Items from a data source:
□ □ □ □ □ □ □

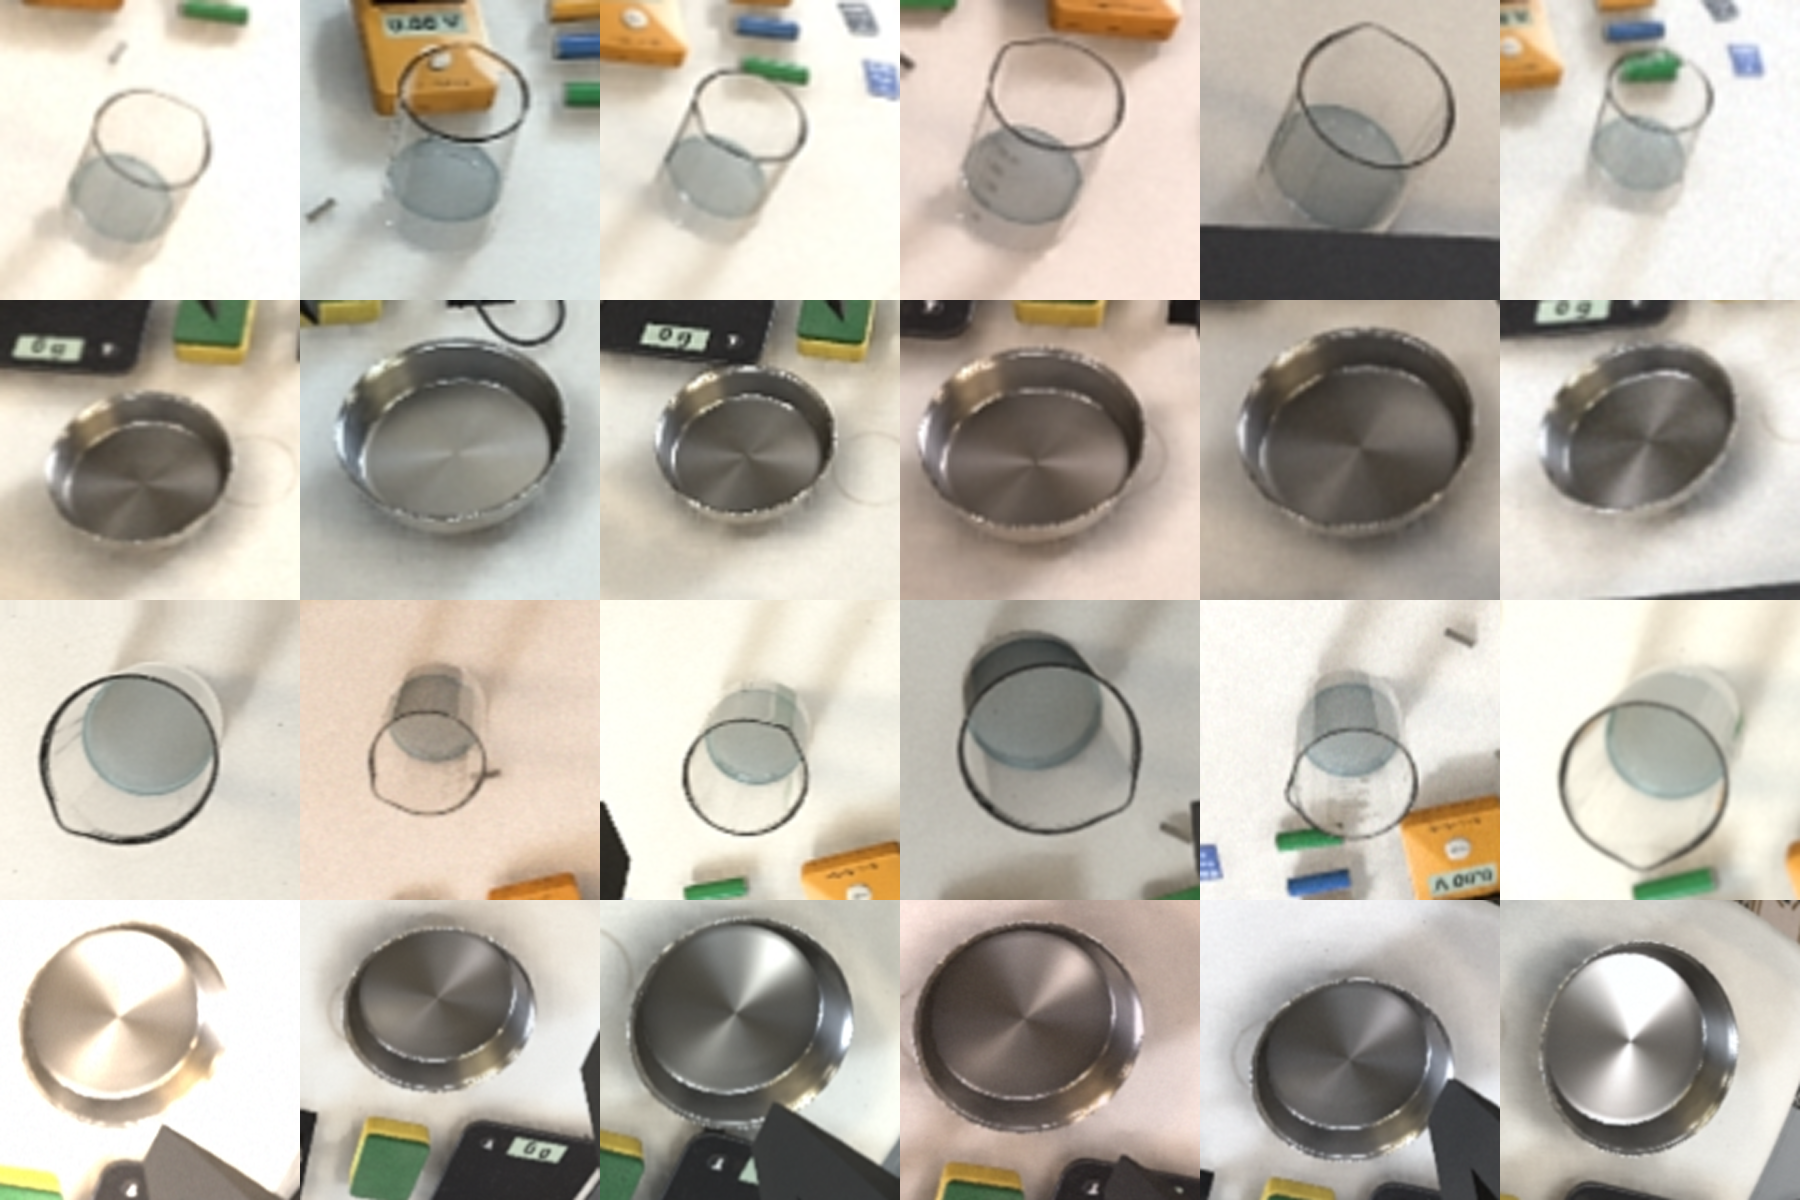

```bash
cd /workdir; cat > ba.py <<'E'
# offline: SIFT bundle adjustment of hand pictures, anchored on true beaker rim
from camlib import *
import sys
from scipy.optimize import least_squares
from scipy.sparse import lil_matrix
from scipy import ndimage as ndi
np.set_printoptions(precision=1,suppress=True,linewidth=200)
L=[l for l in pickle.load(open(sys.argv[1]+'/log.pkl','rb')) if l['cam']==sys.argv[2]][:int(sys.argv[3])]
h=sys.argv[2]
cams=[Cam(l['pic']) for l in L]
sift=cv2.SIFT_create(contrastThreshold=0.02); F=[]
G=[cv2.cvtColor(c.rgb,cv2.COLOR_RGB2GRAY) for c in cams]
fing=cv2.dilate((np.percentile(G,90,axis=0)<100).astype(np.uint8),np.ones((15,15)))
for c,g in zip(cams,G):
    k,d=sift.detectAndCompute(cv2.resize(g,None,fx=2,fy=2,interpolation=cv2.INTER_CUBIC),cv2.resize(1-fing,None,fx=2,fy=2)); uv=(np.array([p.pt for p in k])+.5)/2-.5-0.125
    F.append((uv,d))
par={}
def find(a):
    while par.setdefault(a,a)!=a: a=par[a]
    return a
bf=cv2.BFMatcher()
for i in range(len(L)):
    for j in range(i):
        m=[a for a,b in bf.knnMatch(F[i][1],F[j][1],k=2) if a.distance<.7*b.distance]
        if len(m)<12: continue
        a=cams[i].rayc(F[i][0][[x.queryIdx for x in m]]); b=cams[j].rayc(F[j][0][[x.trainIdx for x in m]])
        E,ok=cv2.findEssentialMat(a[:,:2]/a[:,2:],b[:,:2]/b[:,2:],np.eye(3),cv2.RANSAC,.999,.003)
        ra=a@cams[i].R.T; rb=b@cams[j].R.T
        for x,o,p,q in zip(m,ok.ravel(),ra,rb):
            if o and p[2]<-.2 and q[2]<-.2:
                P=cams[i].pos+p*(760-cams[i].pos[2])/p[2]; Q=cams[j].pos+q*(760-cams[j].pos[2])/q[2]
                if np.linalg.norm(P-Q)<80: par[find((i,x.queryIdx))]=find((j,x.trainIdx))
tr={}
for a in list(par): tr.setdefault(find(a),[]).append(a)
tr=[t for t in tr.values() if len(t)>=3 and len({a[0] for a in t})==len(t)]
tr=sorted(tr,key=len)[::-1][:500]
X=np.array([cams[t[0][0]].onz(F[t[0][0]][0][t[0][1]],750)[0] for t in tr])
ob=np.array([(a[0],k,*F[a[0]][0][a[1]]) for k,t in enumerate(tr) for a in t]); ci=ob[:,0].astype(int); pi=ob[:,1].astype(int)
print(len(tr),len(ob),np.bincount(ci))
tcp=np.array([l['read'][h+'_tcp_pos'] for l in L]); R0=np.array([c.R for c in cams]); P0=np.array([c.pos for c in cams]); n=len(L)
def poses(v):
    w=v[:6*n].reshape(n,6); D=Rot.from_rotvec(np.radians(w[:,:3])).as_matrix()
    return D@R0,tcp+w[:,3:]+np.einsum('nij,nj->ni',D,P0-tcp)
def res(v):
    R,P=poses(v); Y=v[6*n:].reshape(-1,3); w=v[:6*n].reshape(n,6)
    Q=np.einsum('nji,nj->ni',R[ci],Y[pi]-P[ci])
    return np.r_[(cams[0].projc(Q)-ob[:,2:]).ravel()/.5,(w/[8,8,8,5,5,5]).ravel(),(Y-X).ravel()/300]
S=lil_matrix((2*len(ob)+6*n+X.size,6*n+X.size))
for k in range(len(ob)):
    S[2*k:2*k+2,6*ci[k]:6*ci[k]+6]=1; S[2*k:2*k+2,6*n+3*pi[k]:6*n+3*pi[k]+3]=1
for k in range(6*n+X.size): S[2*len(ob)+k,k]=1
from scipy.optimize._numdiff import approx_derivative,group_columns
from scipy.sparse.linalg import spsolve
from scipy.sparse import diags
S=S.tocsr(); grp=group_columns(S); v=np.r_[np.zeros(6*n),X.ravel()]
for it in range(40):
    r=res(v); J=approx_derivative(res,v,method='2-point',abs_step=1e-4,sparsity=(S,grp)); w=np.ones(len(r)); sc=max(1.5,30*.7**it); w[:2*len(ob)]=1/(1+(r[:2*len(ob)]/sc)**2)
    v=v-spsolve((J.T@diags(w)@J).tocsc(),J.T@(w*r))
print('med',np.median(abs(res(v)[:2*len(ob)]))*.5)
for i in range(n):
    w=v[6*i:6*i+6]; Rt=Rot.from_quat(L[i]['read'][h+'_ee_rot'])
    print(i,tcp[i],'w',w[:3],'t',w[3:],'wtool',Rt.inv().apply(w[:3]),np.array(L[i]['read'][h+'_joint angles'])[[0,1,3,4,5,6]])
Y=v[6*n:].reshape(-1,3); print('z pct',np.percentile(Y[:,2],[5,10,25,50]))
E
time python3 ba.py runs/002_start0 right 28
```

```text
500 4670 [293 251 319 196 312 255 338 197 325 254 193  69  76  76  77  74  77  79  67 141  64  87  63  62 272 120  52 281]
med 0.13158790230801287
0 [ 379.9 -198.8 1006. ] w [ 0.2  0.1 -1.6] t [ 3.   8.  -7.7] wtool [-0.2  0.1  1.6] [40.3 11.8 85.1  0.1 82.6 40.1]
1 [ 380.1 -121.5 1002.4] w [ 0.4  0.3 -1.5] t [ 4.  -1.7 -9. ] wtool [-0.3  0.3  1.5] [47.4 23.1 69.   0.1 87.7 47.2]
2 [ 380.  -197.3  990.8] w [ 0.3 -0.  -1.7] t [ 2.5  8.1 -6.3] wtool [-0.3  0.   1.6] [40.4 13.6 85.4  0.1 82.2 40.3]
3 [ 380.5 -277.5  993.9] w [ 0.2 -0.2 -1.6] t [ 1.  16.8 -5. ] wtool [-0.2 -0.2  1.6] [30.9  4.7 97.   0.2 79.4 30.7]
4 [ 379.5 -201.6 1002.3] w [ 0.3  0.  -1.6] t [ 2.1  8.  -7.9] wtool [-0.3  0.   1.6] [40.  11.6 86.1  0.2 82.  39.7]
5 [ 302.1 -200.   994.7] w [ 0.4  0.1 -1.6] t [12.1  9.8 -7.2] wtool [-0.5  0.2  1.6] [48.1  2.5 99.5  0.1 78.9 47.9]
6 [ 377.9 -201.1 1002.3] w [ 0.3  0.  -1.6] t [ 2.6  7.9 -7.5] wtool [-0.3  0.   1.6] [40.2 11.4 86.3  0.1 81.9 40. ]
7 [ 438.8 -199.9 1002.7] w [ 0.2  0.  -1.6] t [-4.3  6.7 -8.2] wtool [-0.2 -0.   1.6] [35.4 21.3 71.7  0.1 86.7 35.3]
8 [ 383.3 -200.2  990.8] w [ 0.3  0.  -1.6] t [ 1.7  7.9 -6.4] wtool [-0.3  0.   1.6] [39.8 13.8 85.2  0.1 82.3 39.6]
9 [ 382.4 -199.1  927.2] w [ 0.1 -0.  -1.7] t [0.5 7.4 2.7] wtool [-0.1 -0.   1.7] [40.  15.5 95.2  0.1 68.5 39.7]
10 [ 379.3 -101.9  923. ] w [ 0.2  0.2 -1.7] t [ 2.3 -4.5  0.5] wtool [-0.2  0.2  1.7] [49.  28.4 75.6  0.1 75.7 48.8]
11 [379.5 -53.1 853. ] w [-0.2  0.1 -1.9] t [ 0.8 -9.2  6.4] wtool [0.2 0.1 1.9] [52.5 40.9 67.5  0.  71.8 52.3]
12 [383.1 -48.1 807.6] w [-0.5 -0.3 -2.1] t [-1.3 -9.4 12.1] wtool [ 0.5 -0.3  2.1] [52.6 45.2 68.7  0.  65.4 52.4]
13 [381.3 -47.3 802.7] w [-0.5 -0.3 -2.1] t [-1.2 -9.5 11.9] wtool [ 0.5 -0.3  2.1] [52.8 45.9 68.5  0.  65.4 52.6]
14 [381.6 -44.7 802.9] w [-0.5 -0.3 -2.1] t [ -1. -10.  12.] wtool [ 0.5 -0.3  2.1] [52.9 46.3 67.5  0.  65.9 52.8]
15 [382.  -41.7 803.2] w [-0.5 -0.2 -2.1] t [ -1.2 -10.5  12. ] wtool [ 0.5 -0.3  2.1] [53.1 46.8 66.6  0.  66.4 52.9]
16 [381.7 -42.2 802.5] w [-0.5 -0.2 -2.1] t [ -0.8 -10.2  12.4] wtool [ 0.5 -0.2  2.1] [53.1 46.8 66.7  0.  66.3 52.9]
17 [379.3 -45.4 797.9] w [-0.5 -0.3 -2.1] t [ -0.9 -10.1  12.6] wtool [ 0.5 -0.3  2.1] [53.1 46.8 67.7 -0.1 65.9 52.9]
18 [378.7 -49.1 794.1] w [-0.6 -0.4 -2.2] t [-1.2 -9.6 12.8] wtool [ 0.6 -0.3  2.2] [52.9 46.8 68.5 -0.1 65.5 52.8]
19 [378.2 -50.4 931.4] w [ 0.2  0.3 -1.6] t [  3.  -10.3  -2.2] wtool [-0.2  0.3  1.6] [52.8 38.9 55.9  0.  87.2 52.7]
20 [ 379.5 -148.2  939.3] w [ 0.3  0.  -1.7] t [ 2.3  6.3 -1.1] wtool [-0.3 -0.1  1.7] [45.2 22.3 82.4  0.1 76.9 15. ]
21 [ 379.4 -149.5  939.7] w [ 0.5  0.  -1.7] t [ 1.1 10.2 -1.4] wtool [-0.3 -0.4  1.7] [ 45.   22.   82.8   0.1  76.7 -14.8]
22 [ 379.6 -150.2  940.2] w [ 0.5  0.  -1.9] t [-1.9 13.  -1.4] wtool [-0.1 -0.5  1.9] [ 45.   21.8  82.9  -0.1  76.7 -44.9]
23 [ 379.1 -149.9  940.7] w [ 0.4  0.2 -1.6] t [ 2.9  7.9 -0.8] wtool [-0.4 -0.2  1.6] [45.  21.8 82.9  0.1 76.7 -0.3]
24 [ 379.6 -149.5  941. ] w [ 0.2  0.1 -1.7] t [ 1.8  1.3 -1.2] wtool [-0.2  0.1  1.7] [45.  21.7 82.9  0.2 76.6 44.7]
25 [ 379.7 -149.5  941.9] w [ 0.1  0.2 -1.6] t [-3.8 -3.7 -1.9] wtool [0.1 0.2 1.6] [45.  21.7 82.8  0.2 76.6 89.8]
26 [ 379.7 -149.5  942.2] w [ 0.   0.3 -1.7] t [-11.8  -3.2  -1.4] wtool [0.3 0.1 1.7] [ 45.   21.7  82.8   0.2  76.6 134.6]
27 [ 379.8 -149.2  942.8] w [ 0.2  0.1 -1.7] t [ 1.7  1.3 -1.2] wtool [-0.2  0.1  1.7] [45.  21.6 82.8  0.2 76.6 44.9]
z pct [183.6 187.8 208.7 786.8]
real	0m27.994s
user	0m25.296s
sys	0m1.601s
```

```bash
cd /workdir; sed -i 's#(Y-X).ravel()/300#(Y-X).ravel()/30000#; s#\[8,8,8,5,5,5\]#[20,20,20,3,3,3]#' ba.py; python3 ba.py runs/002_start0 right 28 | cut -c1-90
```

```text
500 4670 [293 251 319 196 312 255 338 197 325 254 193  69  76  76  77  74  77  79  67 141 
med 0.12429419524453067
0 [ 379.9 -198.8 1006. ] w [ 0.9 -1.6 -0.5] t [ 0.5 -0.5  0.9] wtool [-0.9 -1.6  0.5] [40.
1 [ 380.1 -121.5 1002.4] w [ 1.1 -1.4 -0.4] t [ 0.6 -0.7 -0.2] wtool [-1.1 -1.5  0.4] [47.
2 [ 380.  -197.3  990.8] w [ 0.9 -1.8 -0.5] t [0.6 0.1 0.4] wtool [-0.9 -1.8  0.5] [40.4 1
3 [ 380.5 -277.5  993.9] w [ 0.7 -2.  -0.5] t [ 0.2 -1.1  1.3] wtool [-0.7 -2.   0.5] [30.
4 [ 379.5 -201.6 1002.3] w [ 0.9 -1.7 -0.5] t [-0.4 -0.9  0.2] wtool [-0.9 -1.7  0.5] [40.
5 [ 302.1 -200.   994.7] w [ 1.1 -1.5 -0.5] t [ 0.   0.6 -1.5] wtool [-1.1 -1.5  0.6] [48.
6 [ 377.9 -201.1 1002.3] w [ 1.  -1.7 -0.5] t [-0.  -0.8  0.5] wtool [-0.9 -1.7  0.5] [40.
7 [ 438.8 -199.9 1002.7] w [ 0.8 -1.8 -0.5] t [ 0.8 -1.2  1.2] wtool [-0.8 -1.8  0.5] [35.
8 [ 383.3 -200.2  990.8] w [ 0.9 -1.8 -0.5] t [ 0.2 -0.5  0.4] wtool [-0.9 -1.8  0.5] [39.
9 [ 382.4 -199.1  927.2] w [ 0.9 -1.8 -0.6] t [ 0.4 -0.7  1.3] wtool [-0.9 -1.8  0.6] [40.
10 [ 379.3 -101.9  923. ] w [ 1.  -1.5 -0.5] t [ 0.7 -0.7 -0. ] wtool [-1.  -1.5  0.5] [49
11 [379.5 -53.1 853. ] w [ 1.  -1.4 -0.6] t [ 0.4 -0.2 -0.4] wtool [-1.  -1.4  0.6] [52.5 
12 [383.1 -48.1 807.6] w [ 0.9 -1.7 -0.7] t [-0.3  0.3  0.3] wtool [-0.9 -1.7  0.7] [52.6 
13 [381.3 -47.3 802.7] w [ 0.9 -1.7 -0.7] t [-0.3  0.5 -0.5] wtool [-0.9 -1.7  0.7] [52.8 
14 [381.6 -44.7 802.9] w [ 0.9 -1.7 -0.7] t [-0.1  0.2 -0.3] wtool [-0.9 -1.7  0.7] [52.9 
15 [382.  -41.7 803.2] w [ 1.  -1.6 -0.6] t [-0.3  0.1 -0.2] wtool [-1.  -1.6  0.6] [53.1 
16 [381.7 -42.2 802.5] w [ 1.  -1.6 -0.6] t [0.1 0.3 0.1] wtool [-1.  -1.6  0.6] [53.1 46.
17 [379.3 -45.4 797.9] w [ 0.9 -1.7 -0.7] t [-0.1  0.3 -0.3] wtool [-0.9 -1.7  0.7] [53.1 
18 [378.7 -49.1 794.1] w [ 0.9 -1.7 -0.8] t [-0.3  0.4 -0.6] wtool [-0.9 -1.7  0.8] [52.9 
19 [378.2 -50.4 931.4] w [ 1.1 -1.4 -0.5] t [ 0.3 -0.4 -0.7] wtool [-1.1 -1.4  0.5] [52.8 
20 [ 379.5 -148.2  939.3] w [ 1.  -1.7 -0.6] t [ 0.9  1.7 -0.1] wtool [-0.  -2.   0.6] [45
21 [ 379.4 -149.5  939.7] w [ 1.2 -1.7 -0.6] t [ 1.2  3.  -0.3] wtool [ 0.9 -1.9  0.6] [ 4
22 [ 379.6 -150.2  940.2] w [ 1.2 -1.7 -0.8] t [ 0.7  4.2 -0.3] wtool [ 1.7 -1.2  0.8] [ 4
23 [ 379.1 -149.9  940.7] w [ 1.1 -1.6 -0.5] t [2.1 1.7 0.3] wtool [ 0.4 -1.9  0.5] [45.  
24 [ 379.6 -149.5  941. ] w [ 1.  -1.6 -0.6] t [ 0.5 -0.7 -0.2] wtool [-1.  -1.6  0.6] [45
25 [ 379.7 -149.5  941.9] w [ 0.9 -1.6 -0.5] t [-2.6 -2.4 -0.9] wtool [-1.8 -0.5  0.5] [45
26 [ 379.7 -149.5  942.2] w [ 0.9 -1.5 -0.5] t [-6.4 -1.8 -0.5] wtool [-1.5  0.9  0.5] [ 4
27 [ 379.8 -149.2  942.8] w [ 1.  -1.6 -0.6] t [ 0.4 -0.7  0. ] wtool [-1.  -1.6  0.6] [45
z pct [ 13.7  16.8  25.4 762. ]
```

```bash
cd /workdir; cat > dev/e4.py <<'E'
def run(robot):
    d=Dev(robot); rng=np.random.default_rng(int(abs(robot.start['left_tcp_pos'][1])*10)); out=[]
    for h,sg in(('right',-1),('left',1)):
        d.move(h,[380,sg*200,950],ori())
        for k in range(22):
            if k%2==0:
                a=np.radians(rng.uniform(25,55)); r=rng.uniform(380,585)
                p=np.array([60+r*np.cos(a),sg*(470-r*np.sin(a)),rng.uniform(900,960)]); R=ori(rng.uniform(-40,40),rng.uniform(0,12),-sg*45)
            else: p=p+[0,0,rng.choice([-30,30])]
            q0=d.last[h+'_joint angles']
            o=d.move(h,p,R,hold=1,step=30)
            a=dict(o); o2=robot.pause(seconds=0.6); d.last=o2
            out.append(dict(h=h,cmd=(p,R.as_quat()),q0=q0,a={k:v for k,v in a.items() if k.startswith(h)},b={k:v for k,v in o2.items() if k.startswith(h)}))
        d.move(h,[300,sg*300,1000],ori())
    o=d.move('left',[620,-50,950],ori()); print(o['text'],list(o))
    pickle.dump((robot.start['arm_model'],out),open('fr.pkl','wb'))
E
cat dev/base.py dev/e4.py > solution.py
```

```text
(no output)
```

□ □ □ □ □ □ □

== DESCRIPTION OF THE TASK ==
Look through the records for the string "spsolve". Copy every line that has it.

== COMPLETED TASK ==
from scipy.sparse.linalg import spsolve
    v=v-spsolve((J.T@diags(w)@J).tocsc(),J.T@(w*r))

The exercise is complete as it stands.